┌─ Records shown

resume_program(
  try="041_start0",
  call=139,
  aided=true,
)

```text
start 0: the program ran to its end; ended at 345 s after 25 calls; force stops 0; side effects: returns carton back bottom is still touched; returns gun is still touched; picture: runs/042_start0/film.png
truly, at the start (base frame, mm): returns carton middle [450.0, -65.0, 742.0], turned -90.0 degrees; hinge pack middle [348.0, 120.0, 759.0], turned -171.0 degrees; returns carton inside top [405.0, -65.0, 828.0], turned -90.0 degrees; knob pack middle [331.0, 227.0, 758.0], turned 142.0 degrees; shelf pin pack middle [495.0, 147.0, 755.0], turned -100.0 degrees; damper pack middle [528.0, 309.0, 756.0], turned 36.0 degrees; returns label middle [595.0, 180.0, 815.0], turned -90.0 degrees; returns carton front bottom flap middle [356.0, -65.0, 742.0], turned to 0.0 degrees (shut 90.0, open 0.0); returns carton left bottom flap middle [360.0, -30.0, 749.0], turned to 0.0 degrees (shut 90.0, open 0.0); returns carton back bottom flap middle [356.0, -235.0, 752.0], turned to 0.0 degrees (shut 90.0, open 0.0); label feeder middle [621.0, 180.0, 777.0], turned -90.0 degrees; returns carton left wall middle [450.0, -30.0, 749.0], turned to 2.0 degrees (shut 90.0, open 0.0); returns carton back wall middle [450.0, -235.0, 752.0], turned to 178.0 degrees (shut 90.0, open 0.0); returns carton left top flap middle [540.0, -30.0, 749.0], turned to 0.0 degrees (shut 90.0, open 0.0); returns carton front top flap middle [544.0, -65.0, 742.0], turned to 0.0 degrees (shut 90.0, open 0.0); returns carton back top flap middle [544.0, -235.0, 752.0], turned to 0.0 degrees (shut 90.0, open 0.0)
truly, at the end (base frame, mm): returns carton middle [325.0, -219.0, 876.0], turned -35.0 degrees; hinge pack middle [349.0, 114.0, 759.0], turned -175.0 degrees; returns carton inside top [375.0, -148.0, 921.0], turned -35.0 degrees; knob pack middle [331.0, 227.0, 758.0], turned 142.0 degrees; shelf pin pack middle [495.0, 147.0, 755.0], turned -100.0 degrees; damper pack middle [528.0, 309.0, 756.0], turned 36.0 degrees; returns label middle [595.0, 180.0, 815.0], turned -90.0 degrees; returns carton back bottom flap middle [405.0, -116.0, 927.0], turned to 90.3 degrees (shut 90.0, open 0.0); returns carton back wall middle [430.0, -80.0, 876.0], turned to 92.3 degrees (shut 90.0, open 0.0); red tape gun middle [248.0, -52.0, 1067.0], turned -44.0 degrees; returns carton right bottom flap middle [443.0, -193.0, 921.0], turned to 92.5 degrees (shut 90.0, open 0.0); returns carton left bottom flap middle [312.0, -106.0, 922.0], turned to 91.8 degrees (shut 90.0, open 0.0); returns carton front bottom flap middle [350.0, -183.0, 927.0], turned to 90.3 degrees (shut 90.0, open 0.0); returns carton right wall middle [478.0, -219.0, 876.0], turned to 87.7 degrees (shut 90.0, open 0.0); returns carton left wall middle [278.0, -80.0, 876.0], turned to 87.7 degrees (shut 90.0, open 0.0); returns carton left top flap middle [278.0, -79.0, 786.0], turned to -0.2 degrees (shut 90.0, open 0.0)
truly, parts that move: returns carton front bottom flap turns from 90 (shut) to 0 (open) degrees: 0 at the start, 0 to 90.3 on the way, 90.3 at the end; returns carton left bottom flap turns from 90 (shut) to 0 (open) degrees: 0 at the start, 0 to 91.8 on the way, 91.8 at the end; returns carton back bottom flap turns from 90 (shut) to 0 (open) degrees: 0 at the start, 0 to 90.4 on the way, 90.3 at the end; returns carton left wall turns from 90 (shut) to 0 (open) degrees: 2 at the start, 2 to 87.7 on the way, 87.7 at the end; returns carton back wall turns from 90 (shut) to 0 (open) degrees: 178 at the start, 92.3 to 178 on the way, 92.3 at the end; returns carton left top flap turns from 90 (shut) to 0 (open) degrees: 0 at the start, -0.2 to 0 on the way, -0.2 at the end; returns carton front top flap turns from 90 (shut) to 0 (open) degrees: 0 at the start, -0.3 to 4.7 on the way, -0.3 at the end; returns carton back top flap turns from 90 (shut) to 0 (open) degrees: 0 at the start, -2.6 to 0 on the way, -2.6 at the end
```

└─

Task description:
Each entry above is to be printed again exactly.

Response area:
resume_program(
  try="041_start0",
  call=139,
  aided=true,
)

```text
start 0: the program ran to its end; ended at 345 s after 25 calls; force stops 0; side effects: returns carton back bottom is still touched; returns gun is still touched; picture: runs/042_start0/film.png
truly, at the start (base frame, mm): returns carton middle [450.0, -65.0, 742.0], turned -90.0 degrees; hinge pack middle [348.0, 120.0, 759.0], turned -171.0 degrees; returns carton inside top [405.0, -65.0, 828.0], turned -90.0 degrees; knob pack middle [331.0, 227.0, 758.0], turned 142.0 degrees; shelf pin pack middle [495.0, 147.0, 755.0], turned -100.0 degrees; damper pack middle [528.0, 309.0, 756.0], turned 36.0 degrees; returns label middle [595.0, 180.0, 815.0], turned -90.0 degrees; returns carton front bottom flap middle [356.0, -65.0, 742.0], turned to 0.0 degrees (shut 90.0, open 0.0); returns carton left bottom flap middle [360.0, -30.0, 749.0], turned to 0.0 degrees (shut 90.0, open 0.0); returns carton back bottom flap middle [356.0, -235.0, 752.0], turned to 0.0 degrees (shut 90.0, open 0.0); label feeder middle [621.0, 180.0, 777.0], turned -90.0 degrees; returns carton left wall middle [450.0, -30.0, 749.0], turned to 2.0 degrees (shut 90.0, open 0.0); returns carton back wall middle [450.0, -235.0, 752.0], turned to 178.0 degrees (shut 90.0, open 0.0); returns carton left top flap middle [540.0, -30.0, 749.0], turned to 0.0 degrees (shut 90.0, open 0.0); returns carton front top flap middle [544.0, -65.0, 742.0], turned to 0.0 degrees (shut 90.0, open 0.0); returns carton back top flap middle [544.0, -235.0, 752.0], turned to 0.0 degrees (shut 90.0, open 0.0)
truly, at the end (base frame, mm): returns carton middle [325.0, -219.0, 876.0], turned -35.0 degrees; hinge pack middle [349.0, 114.0, 759.0], turned -175.0 degrees; returns carton inside top [375.0, -148.0, 921.0], turned -35.0 degrees; knob pack middle [331.0, 227.0, 758.0], turned 142.0 degrees; shelf pin pack middle [495.0, 147.0, 755.0], turned -100.0 degrees; damper pack middle [528.0, 309.0, 756.0], turned 36.0 degrees; returns label middle [595.0, 180.0, 815.0], turned -90.0 degrees; returns carton back bottom flap middle [405.0, -116.0, 927.0], turned to 90.3 degrees (shut 90.0, open 0.0); returns carton back wall middle [430.0, -80.0, 876.0], turned to 92.3 degrees (shut 90.0, open 0.0); red tape gun middle [248.0, -52.0, 1067.0], turned -44.0 degrees; returns carton right bottom flap middle [443.0, -193.0, 921.0], turned to 92.5 degrees (shut 90.0, open 0.0); returns carton left bottom flap middle [312.0, -106.0, 922.0], turned to 91.8 degrees (shut 90.0, open 0.0); returns carton front bottom flap middle [350.0, -183.0, 927.0], turned to 90.3 degrees (shut 90.0, open 0.0); returns carton right wall middle [478.0, -219.0, 876.0], turned to 87.7 degrees (shut 90.0, open 0.0); returns carton left wall middle [278.0, -80.0, 876.0], turned to 87.7 degrees (shut 90.0, open 0.0); returns carton left top flap middle [278.0, -79.0, 786.0], turned to -0.2 degrees (shut 90.0, open 0.0)
truly, parts that move: returns carton front bottom flap turns from 90 (shut) to 0 (open) degrees: 0 at the start, 0 to 90.3 on the way, 90.3 at the end; returns carton left bottom flap turns from 90 (shut) to 0 (open) degrees: 0 at the start, 0 to 91.8 on the way, 91.8 at the end; returns carton back bottom flap turns from 90 (shut) to 0 (open) degrees: 0 at the start, 0 to 90.4 on the way, 90.3 at the end; returns carton left wall turns from 90 (shut) to 0 (open) degrees: 2 at the start, 2 to 87.7 on the way, 87.7 at the end; returns carton back wall turns from 90 (shut) to 0 (open) degrees: 178 at the start, 92.3 to 178 on the way, 92.3 at the end; returns carton left top flap turns from 90 (shut) to 0 (open) degrees: 0 at the start, -0.2 to 0 on the way, -0.2 at the end; returns carton front top flap turns from 90 (shut) to 0 (open) degrees: 0 at the start, -0.3 to 4.7 on the way, -0.3 at the end; returns carton back top flap turns from 90 (shut) to 0 (open) degrees: 0 at the start, -2.6 to 0 on the way, -2.6 at the end
```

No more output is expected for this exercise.